While I’m on the subject of weight loss, my wife Rachel, announced that she wants to run a marathon next year. Whoa, 26.2 miles. Sounds painful, but you know what, I am 100% behind her and I am willing to do it with her. The challenge intrigues me and I know if we set our minds to doing it there will be no stopping us. We typically run about 2 miles most nights anyway so what’s another 24? Uh… a lot. But it’s a journey that I want to take with my wife and I feel that it will help us strengthen our already very tight bond.

I weighed in at 226 pounds today so I have regained my momentum on the scale. And yes I do weigh everyday and every night. I know it’s not really healthy for me to do that, but I am sort of a scale junkie. If my scale broke you might find me at the nearest highway weigh station to satisfy my craving. For some reason it drives and motivates me. Maybe someday I can break that damn scale Office Space style and finally free myself. Until then, I keep plenty of 9-volt batteries on hand.

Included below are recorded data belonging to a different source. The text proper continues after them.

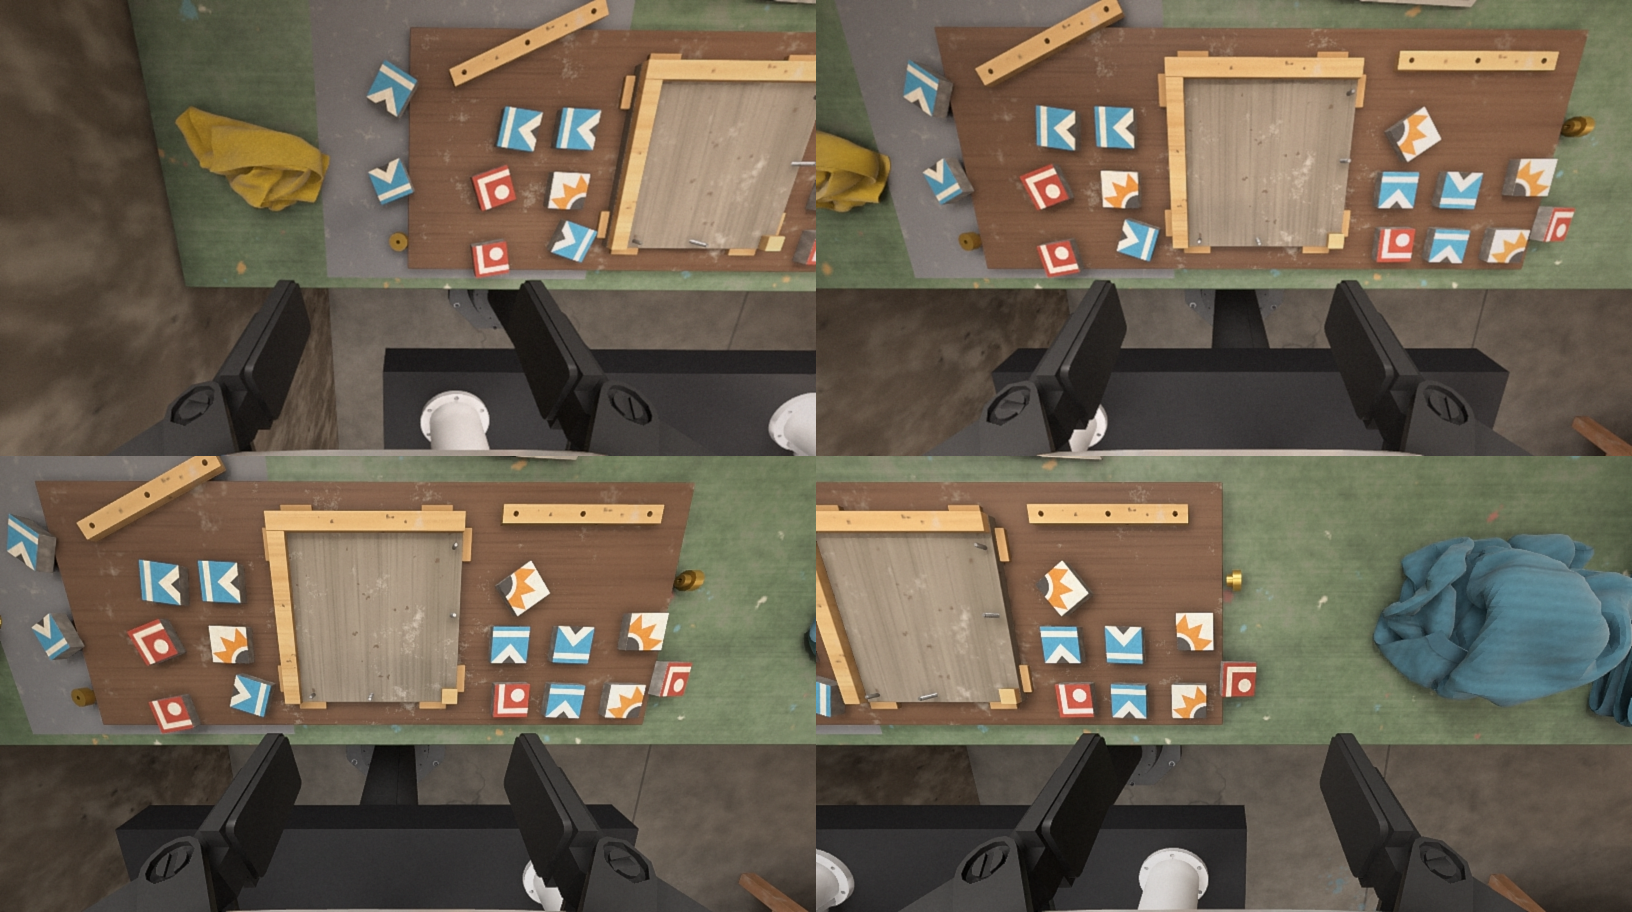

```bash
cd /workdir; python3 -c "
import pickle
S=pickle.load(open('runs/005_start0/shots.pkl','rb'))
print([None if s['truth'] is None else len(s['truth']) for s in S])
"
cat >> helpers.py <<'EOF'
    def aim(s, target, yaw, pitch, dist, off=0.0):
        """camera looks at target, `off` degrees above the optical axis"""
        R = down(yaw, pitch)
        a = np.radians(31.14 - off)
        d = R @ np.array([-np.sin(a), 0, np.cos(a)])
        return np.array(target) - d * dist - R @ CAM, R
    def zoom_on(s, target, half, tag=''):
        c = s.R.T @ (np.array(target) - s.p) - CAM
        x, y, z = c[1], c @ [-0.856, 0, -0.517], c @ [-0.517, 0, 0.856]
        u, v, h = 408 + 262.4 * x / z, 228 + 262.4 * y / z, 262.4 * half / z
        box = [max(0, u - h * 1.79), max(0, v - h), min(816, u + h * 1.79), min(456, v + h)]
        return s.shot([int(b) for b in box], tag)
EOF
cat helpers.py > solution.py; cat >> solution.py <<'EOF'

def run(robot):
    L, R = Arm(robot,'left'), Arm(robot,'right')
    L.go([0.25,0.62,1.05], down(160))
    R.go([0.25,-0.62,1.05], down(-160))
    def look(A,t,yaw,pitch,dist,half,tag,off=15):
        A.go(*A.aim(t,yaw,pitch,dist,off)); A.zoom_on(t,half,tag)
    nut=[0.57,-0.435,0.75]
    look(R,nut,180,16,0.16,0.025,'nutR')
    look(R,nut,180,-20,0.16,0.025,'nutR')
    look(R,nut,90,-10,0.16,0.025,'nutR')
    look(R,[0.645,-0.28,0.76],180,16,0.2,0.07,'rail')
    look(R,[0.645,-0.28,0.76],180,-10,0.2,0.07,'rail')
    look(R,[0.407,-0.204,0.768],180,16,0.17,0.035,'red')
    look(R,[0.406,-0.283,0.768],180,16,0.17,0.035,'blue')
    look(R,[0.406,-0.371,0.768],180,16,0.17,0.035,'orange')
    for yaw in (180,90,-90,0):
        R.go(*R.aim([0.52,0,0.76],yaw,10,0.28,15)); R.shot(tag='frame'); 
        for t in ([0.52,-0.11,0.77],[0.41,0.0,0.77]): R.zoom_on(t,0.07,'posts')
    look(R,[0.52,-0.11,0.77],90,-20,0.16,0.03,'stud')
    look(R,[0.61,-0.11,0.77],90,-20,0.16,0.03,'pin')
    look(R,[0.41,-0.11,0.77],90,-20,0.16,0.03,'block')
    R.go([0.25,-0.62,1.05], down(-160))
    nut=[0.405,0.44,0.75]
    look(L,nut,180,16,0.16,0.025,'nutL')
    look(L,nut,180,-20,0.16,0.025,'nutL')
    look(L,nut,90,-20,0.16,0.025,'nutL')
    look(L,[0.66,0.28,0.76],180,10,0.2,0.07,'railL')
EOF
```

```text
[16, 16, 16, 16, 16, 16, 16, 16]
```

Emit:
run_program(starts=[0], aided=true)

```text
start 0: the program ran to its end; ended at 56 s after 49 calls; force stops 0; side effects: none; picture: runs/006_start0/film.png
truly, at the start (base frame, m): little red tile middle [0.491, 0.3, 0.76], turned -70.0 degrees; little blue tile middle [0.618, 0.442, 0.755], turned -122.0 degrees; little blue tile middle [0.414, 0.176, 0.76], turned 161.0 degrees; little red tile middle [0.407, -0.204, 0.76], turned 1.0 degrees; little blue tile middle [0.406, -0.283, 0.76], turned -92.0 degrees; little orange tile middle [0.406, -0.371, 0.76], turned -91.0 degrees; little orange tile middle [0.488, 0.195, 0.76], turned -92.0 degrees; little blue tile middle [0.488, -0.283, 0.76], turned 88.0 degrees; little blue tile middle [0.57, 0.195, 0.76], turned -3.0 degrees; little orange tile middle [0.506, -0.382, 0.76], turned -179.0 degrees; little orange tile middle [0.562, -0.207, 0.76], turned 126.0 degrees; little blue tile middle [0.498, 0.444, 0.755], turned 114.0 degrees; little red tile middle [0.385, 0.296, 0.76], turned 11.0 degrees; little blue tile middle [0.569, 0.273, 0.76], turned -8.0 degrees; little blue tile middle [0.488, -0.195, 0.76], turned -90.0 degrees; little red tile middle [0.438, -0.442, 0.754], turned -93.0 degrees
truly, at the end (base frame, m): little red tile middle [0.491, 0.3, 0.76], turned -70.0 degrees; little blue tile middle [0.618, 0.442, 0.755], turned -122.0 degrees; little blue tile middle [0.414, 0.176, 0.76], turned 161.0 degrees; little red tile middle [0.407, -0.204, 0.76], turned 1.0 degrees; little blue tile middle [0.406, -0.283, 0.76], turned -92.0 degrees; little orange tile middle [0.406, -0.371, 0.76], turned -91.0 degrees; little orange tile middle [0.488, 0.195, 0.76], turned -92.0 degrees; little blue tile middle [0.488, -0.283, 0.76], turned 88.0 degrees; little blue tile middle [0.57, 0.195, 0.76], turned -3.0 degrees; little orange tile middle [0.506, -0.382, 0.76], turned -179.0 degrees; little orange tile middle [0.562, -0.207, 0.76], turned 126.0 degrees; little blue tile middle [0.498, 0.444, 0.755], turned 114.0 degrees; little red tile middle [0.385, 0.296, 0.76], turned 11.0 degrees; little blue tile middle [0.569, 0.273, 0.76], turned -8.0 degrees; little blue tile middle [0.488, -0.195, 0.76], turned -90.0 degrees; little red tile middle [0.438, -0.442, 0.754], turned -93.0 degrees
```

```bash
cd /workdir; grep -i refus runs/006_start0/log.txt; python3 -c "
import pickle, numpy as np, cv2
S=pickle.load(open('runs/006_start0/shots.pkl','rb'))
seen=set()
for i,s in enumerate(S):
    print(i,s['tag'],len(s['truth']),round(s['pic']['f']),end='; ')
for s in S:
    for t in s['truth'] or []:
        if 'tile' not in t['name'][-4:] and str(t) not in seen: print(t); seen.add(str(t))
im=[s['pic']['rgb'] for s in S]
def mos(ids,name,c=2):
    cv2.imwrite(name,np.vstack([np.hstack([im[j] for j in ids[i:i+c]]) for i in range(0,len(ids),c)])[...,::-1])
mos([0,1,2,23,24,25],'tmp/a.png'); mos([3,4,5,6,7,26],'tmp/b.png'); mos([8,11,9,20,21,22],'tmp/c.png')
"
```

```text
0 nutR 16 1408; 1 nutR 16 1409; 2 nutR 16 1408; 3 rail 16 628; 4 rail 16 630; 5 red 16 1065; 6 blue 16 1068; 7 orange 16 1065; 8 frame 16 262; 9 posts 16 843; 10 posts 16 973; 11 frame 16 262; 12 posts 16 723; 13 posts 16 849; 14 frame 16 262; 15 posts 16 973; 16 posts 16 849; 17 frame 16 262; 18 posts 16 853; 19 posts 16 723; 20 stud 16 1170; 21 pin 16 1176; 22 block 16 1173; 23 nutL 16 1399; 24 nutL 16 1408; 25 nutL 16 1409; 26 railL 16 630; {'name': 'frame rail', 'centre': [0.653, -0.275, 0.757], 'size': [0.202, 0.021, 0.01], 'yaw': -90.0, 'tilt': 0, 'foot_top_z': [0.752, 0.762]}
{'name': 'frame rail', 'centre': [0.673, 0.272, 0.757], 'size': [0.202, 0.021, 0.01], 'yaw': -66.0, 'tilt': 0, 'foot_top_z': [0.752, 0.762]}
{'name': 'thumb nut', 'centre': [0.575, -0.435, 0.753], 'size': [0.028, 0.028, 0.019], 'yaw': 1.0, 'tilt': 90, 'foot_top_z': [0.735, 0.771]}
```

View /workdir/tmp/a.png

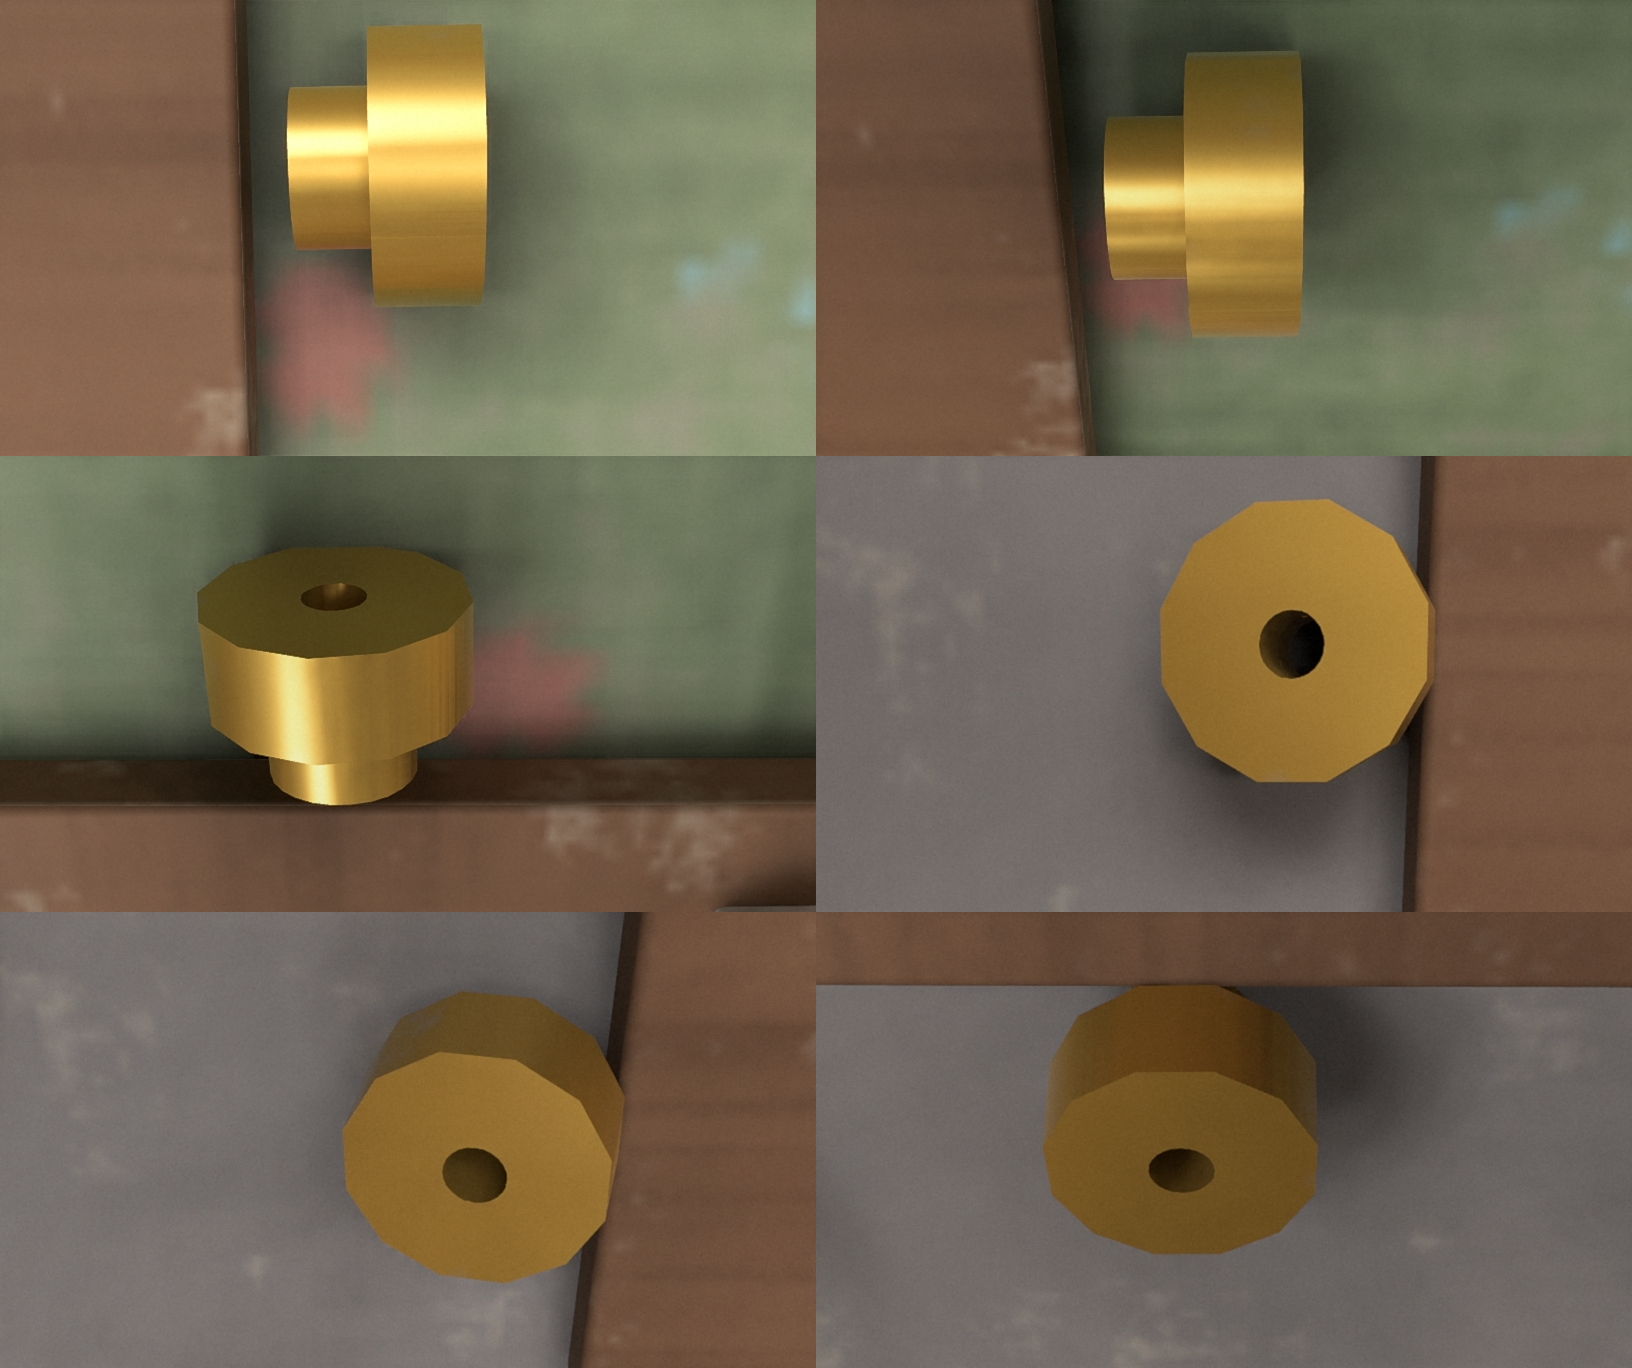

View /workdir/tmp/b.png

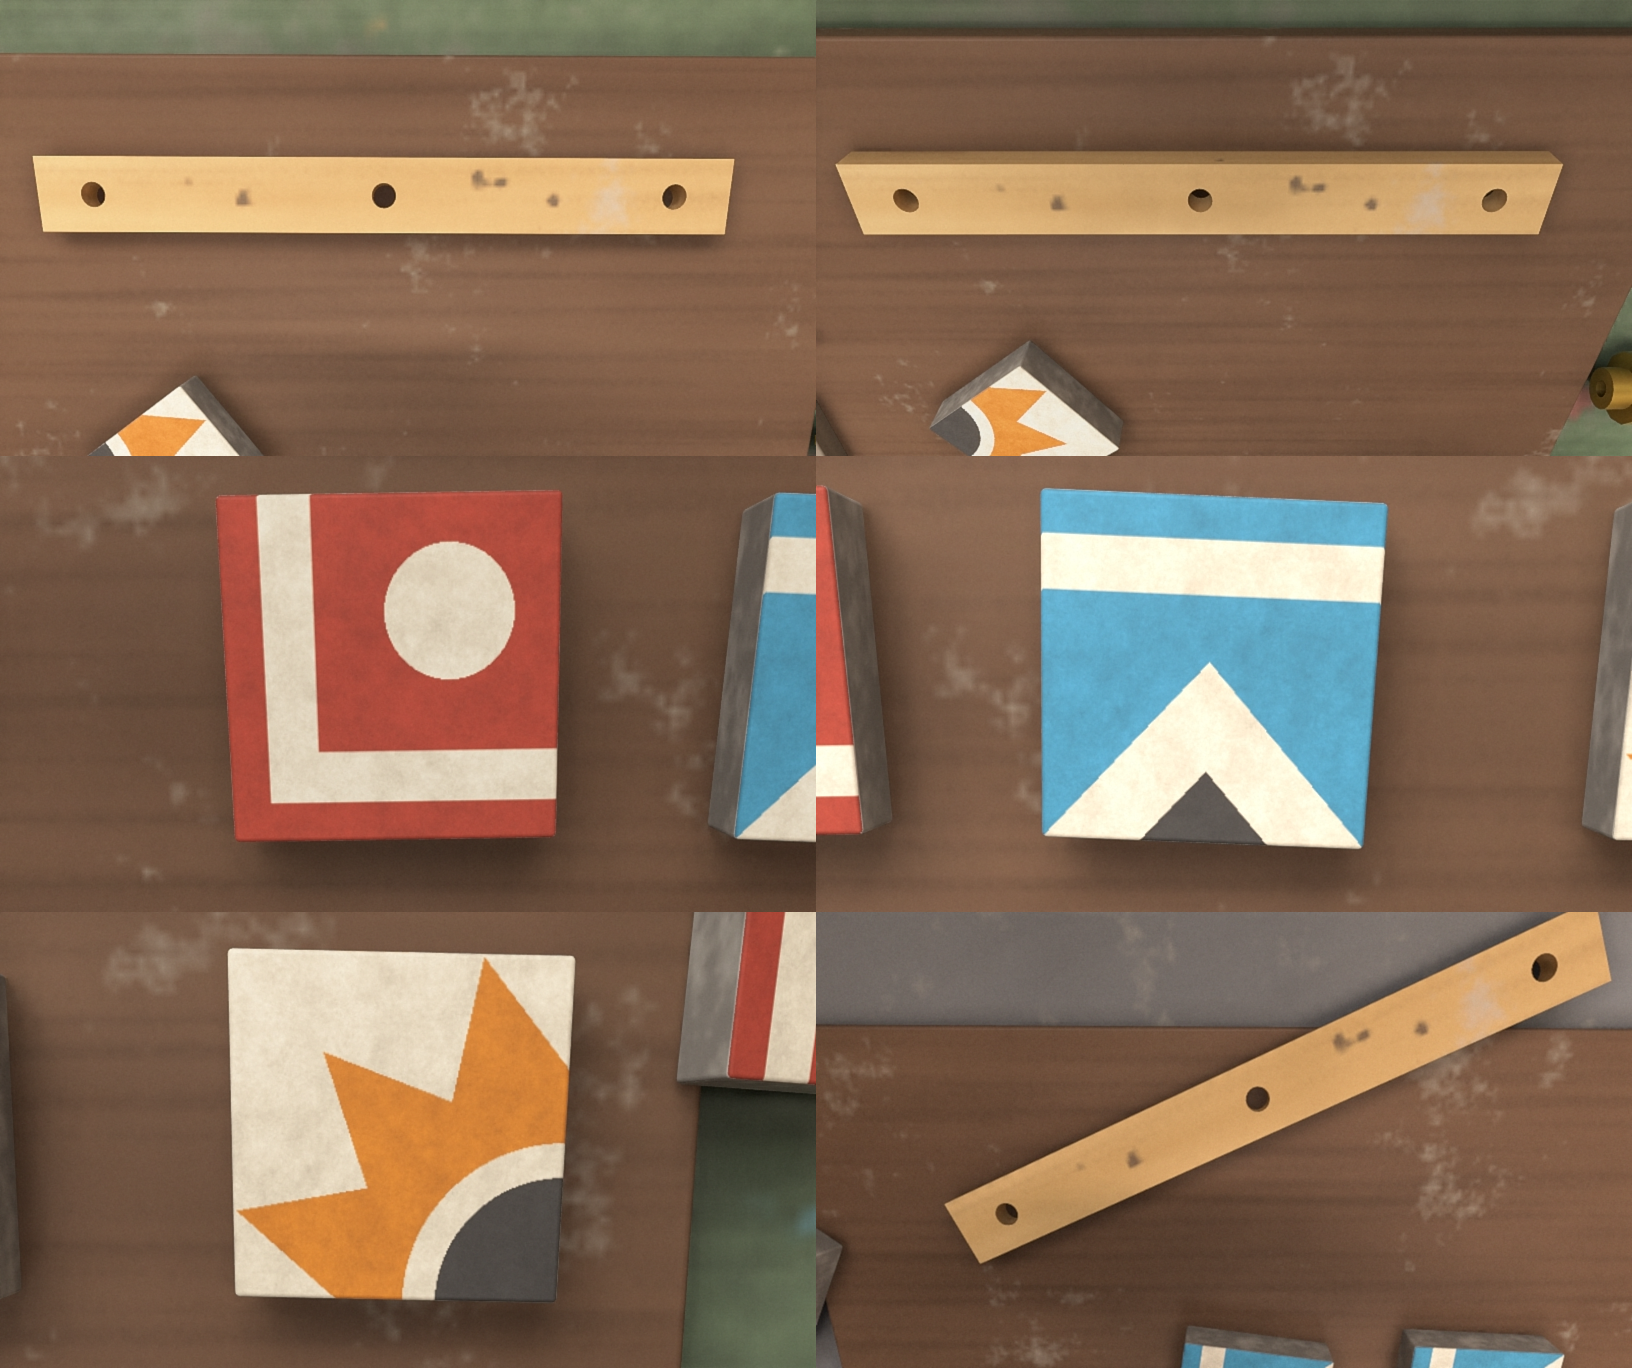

  1. I can run 26 miles... just not all at one time.

    I wouldn't max out on the Diet MD like you did the regular stuff. The sugar-substitute in there isn't great for the diet. Plus, the caffeine is hell on your cardio health.

  2. Ruuuuuunnnnnn! I love the marathon distance - I've done 4 and don't know if I'll do anymore but I was a whole lot older than you guys when I started. Get the right training program and you'll be good to go. I can give you recommendations if you want.

    Need some more inspiration? See my blog today :-)

  3. I forgot to say that I SWEAR I think there's something addicting in Mountain Dew. People who love it can't seem to ever drink enough of it.

  4. I remember when we started dating I would come into your front room with the glass coffee tables and see your pyramids of Mt. Dew cans. Gross! Never liked that stuff, nor understood how you guys could drink so much of it and I would grab the trash can and clean it up. Ha The first time you seen the shrine to the Dew removed, I thought you were going to cry.

    So we can totally do this marathon thing right? How hard can it be? I do think I will need you along with me for this journey.

    I am going to hide that damn scale one of these days and not allow you to weigh until a whole week has went by. Oh man, you'd just sh*t yourself. Okay so I'm not that evil...then again.

  5. I hear ya JS. I try to limit my DMT to 2 or 3 a week, but man oh man is it a tasty treat.

    I really liked the blog Helen. Pete sounds like a ripper. Mountain Dew addictive? I wouldn't be surprised in crack was the secret ingredient.

    The shrine to the Dew was a beautiful, glorious centerpiece that pulled the room together. When it was gone I missed it and I did cry, just a bit.

    Marathon, schmarathon. We got this thing.

    You had better not touch my scale. I will put your toothbrush in toilet...

  6. That's it buddy, you touch the toothbrush, the scale will die a long slow death and maybe your Kashi cereal will be given to the birds. You don't wanna play with me baby.